Тут появилась медсестра, за которой сбегала одна из девчонок. Медичка выпроводила всех из класса и привела в чувства молодого педагога.

— Разве так можно на все реагировать, Лариса Петровна. Вы с ума сошли, – приговаривала пожилая медсестра, которая всякое повидала на своем веку, отчищая юбку учительницы. – Так вас на много не хватит!

— Они из меня посмешище сделали, шута горохового!

— Не они, а он – один, скорее всего. Мне тетя Тоня рассказывала, что вчера Вениамин (мое имя в школе знали все) заходил в класс, якобы тетрадку искал, а сам, видимо, эту пакость и сотворил, вместо того, чтобы тетрадку разыскивать.

— Ну я ему покажу, где раки зимуют! Тетрадку он искал, которой не было никогда! – окончательно пришла в себя Лариса Петровна.

И показала, но я ее не виню, сам виноват. В гости она пришла, как и обещала. Ее никто не ждал, особенно мать. К тому времени он овсем опустилась. Работала уже не на заводе, а убирала подъезды. Лицо ее стало желтовато – зеленым. Под глазами –мешки, зуб очернели о игарет, волосы спрятаны под грязной косынкой, которую лучше не снимать. Одета в растянутый тренировочный костюм. Во рту торчит сигарета. Мне казалось, что курит она и во сне. Спит и курит.

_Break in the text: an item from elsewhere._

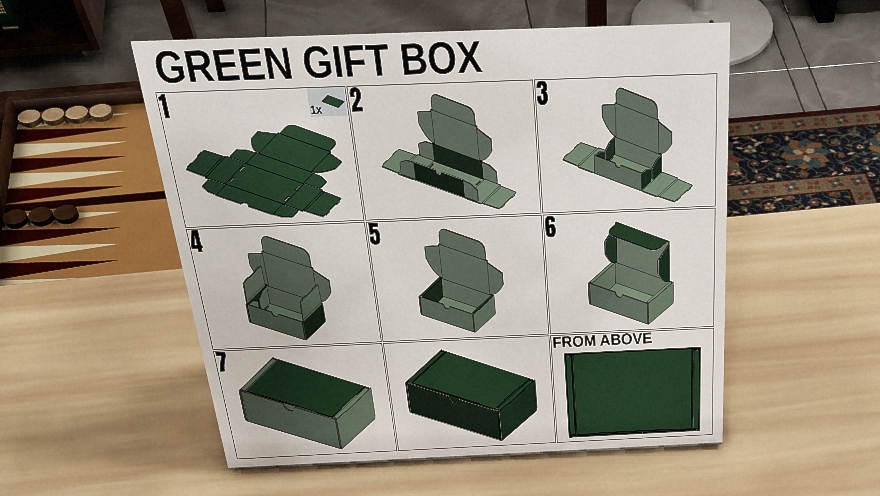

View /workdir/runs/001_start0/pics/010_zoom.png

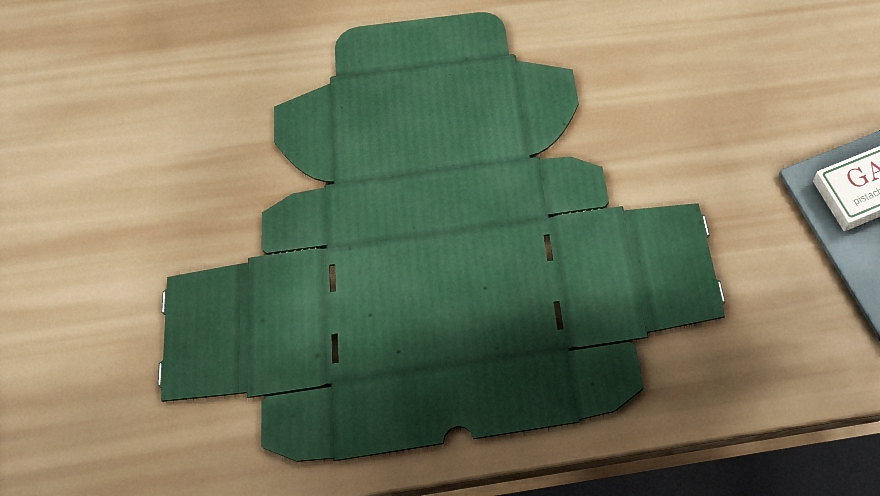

В нашей квартире творился полный хаос. Жилищем назвать наше место обитания невозможно. Нормальный человек не поймет, что в таком можно жить. Но я жил, мама тоже. В гости она пришла. Зачем, что она хотела увидеть? Груз обиды тяготил ее? Не знаю. А я, как же со мной? О такой мелочи она не думала.

— Здравствуйте.

— Здорово, телка, тебе кого?

— Я учительница Вениамина, и хотела бы познакомиться с его родителями.

— А зачем тебе это?

— Ну, он себя плохо ведет.

— И, че? Учи, тебе за это зарплату платят.

— Можно мне пройти?

— А это кто? Телохранителя взяла, что ли? За спиной Ларисы стоял крепкий мужчина.

— Нет, он мой муж, а то на улице темно, и в подъезде страшновато.

— Ты меня за дуру не держи, посмотри в окно – белый день, а учительницы за мужьями не бывают. Ясно! Иди-ка ты отсюда, а с сыном я сама разберусь. – Женщина толкнула учительницу и захлопнула дверь. Мужик не помог, слишком неожиданно и резко повела себя женщина – моя мать.

Я был ни жив, ни мертв, щеки пылали от стыда за мать и свое жилище. Грязь, раскиданное барахло, вонь. И ее туфельки, юбка, которая обтягивала фигуру, подчеркивала все достоинства, блузка, на этот раз нежно голубого цвета. Она была самим совершенством на фоне всего безобразия, творившегося в нашей квартире. "Я люблю тебя», – крикнул я мысленно, – «Брось мужика, ведь дети растут!» Но она не услышала.

Мать отлупила меня толстым кожаным ремнем, невесть откуда, взявшимся в нашей хате, видимо, его оставил кто-то из ухажеров. После нескольких ударов, я толкнул ее. Потом удивился своему поступку, а она оторопела, несмотря на пьяный угар. Отвернулась, закурила. Сигарета появилась из ниоткуда. Лицо ее выражало только ненависть.

— Зародыш…

— Отстань от меня, дура, а сама-то кто? Больше не трогай меня, а то убью!

Меня наказали: исключили из школы на три дня. Их я благополучно прогулял. Сходил в кино, выпил бутылку пива, выкурил сигарету, украденную у матери. Деньги я тоже вытащил у нее из кошелька. Все не взял, но одолжил, на развлечения.

«Англичанку» оставил в покое, тем более, что тот дядя оказался мужем и криминальным типом вдобавок. Она успокоилась, подурнела внешне и перестала меня интересовать.